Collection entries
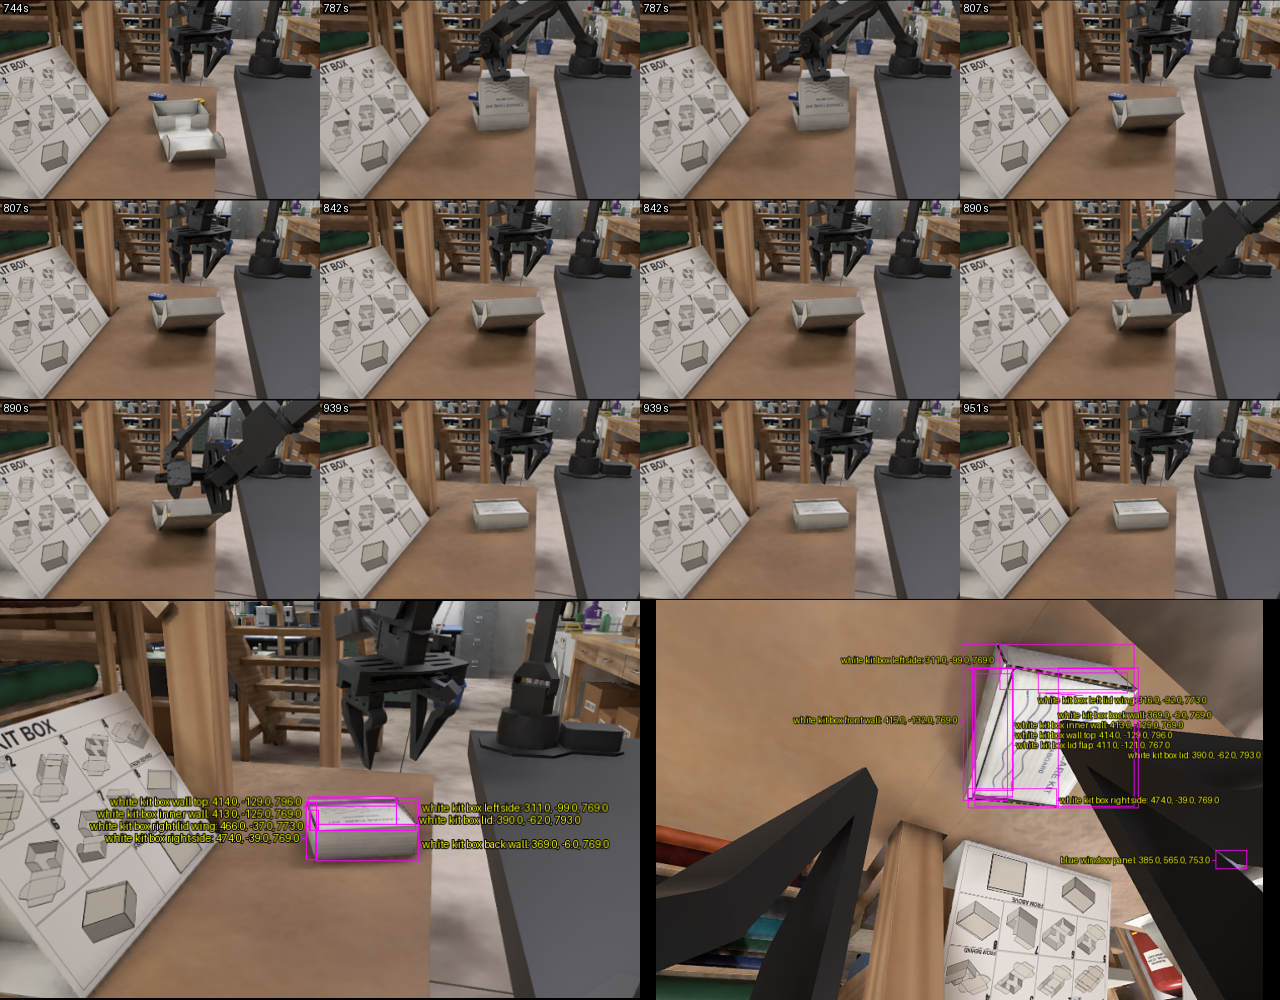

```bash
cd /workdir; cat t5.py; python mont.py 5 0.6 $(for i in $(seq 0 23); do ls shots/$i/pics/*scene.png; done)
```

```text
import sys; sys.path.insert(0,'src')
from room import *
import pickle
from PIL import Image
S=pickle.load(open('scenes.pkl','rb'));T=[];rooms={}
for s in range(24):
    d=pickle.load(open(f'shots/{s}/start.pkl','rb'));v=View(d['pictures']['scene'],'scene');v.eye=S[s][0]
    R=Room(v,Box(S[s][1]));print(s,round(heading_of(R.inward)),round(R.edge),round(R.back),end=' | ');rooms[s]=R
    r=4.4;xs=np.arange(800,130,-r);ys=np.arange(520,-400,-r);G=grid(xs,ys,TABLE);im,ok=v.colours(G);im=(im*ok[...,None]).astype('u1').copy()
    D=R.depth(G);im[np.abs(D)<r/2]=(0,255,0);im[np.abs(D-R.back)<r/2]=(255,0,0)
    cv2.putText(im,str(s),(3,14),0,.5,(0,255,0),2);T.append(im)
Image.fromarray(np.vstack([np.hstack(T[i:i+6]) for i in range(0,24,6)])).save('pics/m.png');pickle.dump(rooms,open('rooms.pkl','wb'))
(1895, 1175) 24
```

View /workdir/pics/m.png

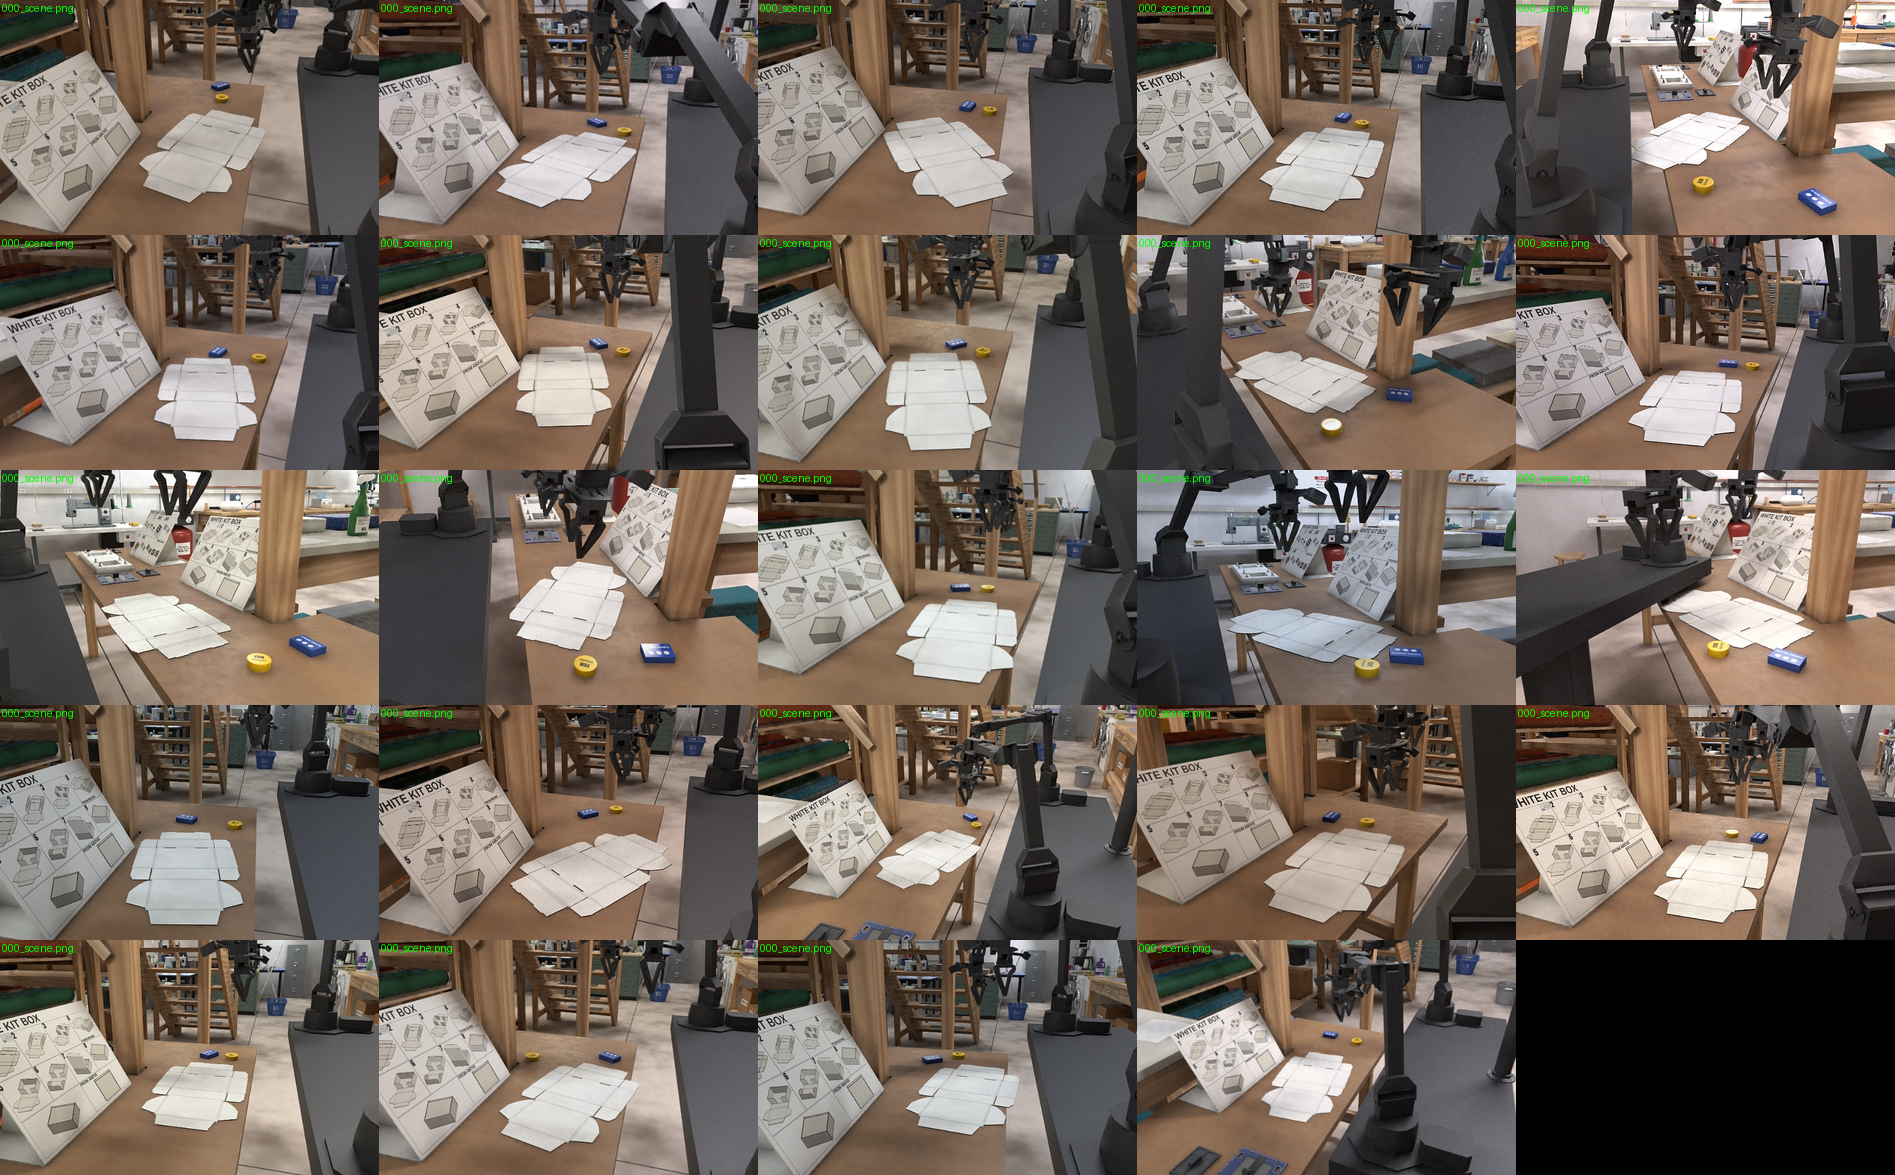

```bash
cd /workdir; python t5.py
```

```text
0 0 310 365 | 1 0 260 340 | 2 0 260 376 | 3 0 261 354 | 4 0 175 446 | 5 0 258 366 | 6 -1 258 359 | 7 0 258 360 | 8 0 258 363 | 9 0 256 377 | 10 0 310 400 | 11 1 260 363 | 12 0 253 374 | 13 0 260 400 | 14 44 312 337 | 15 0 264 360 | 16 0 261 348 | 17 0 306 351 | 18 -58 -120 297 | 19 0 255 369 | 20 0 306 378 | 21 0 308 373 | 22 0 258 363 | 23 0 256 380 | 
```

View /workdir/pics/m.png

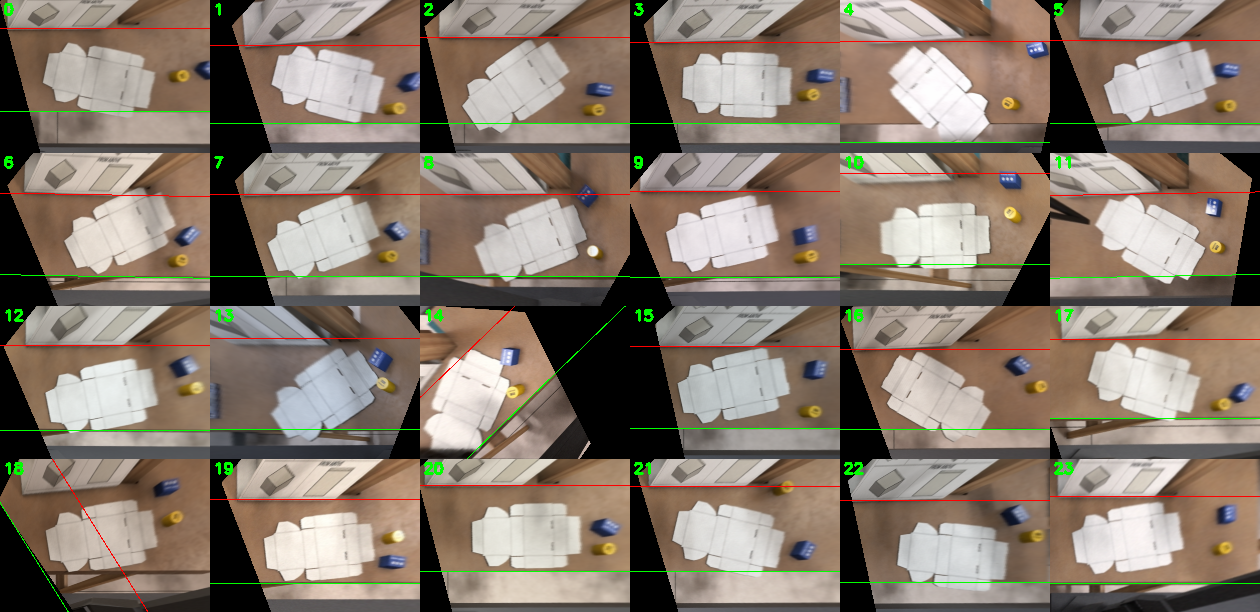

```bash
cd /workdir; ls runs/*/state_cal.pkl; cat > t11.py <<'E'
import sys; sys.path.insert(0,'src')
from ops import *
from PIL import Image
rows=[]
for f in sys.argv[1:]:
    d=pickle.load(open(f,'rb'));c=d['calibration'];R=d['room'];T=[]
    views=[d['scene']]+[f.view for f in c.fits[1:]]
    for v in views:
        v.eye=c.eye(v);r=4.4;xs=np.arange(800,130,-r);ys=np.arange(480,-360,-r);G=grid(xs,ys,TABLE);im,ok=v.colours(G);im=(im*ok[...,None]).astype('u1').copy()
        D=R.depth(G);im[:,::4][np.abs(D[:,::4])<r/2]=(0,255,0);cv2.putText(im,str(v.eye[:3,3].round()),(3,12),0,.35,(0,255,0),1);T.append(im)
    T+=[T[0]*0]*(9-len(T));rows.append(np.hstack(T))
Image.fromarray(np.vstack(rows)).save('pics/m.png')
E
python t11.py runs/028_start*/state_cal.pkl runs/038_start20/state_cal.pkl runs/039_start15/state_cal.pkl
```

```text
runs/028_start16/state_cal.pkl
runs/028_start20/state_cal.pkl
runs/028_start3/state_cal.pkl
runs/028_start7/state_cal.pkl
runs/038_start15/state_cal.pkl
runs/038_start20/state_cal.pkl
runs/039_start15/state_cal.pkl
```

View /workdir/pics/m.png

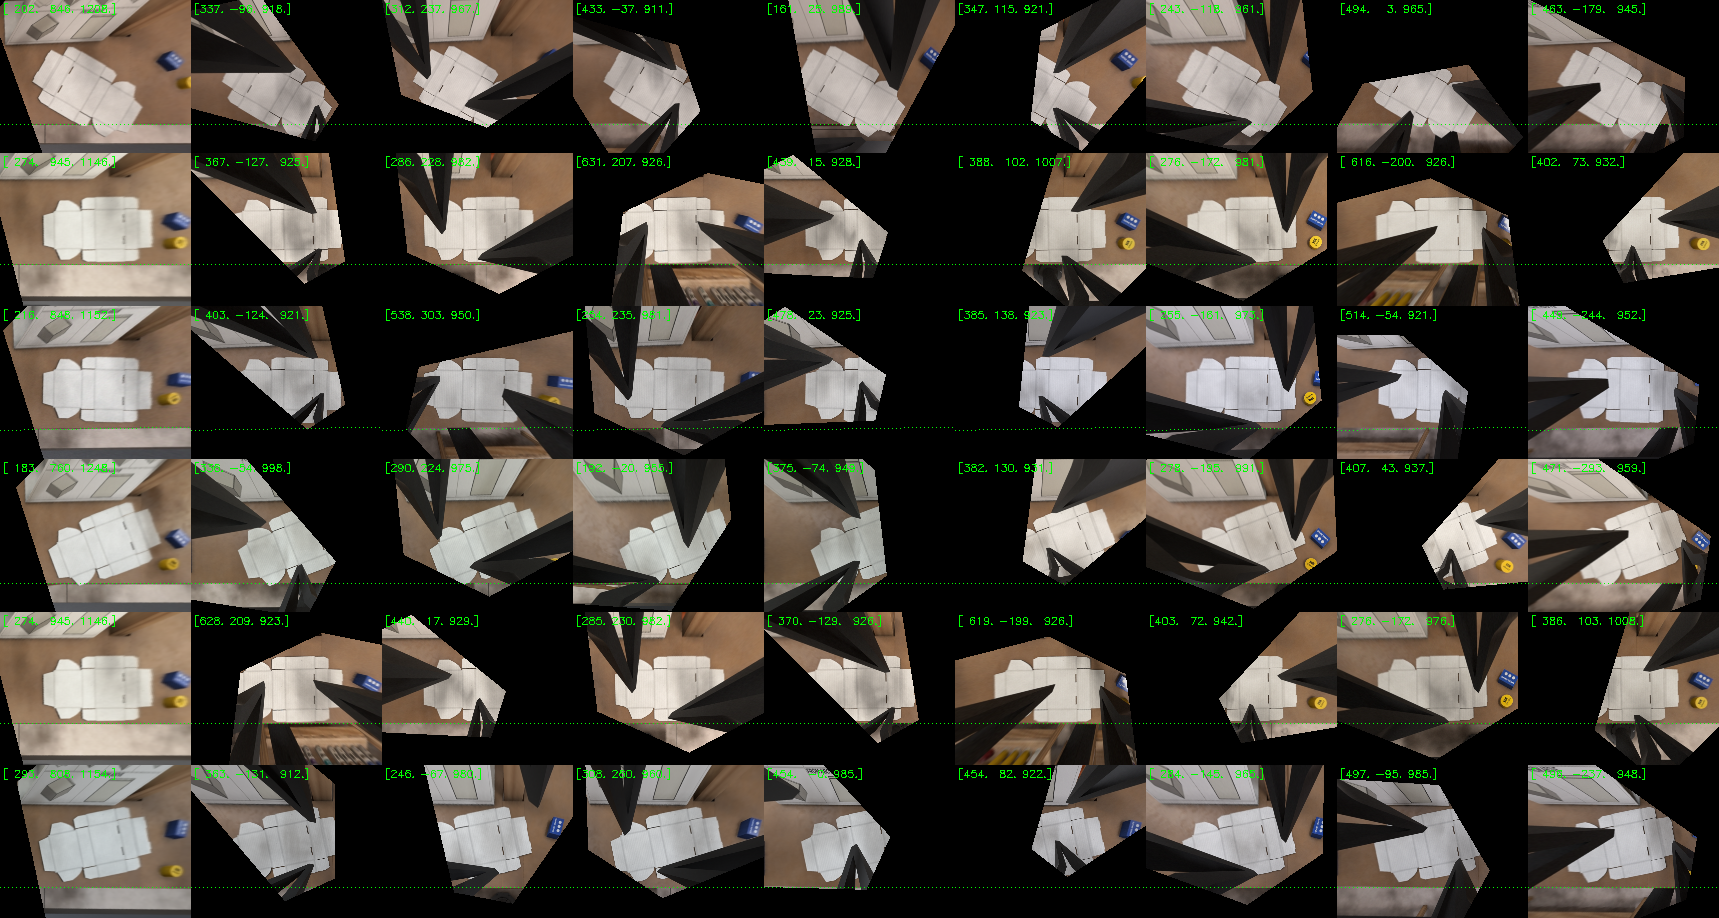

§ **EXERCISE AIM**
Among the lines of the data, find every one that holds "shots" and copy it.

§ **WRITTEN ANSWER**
cd /workdir; cat t5.py; python mont.py 5 0.6 $(for i in $(seq 0 23); do ls shots/$i/pics/*scene.png; done)
    d=pickle.load(open(f'shots/{s}/start.pkl','rb'));v=View(d['pictures']['scene'],'scene');v.eye=S[s][0]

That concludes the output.